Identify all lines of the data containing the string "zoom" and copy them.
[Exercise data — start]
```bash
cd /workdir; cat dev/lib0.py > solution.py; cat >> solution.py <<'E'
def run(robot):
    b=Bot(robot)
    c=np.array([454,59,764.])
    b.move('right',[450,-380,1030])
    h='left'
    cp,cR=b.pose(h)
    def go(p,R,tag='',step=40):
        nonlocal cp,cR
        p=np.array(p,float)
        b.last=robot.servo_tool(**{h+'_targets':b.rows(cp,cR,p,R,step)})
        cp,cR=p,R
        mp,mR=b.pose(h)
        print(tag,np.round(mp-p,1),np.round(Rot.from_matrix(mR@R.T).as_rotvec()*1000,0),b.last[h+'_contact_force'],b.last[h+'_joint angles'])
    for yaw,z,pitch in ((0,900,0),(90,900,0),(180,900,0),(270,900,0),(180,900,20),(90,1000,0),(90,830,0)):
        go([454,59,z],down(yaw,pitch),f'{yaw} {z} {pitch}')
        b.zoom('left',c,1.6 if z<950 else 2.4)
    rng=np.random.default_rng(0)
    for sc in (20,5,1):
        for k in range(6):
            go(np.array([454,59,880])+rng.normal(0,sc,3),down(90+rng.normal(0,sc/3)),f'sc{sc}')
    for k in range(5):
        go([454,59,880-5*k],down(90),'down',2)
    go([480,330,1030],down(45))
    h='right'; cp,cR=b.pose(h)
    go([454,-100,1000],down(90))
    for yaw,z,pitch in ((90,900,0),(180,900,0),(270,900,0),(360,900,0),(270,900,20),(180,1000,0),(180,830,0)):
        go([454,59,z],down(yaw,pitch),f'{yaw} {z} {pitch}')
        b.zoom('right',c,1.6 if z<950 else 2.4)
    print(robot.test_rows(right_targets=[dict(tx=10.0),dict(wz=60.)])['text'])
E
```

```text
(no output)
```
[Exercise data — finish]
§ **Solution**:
        b.zoom('left',c,1.6 if z<950 else 2.4)
        b.zoom('right',c,1.6 if z<950 else 2.4)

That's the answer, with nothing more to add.